Carlos Germán Belli de La Torre (15 September 1927 – 10 August 2024) was a Peruvian poet of Italian parentage. He also translated American, French, Italian, and Brazilian poetry into Spanish.

Belli won the Pablo Neruda Ibero-American Poetry Award in 2006, which was granted by Chile's National Council of Culture and the Arts. Belli was nominated for the Nobel Prize in Literature in 2007.
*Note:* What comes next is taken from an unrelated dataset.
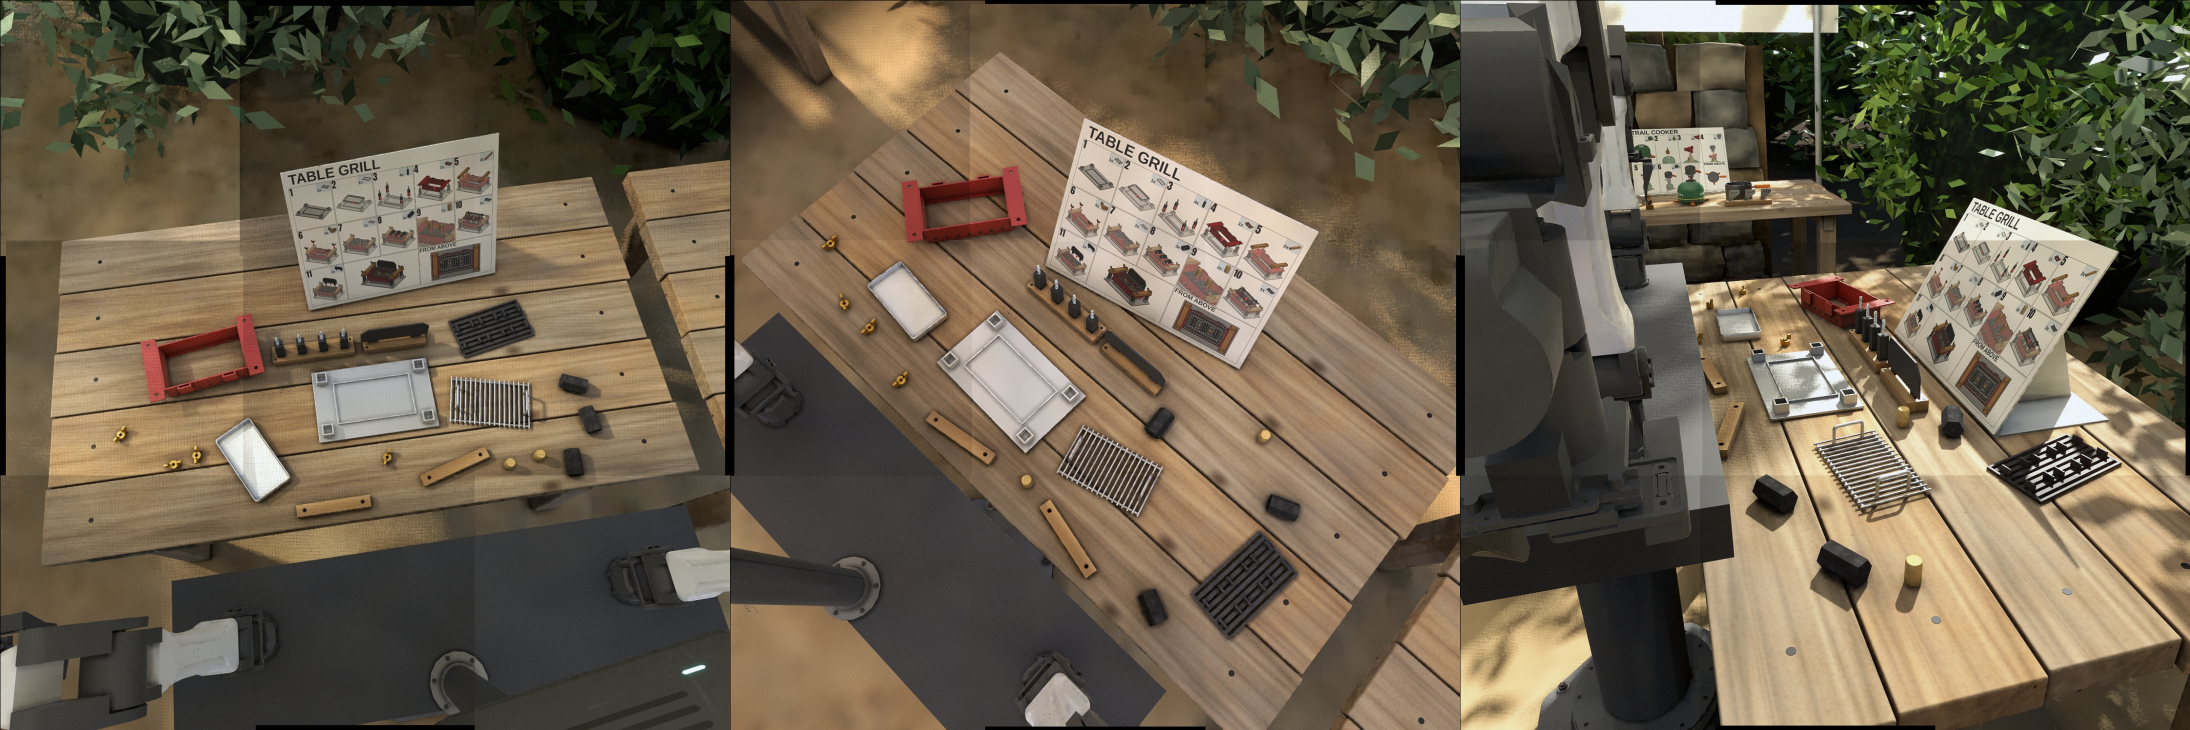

He died on 10 August 2024, at the age of 96.

== Work ==
- Poemas (1958)
- Dentro & fuera (1960)
- Oh Hada Cibernética (1961)
- El pie sobre el cuello. Obra reunida (1967)
- Sextinas y otros poemas (1970)
- En alabanza al bolo alimenticio (1979)
- Boda de pluma y letra (1985)
- Más que señora humana (1986)
- Los talleres del tiempo (1992)
- Salve, spes! (2000)
- En las hospitalarias estrofas (2001)
- La miscelánea íntima (2003)
- El alternado paso de los hados (2006)
- Sextinas villanela y baladas (2007)

=== Work published in anthologies ===
- Ricardo Silva Santisteban (anthologist): Antología general de la traducción en el Perú (General anthology of translation in Peru), volume VI. Lima, Universidad Ricardo Palma - Editorial Universitaria, 2016.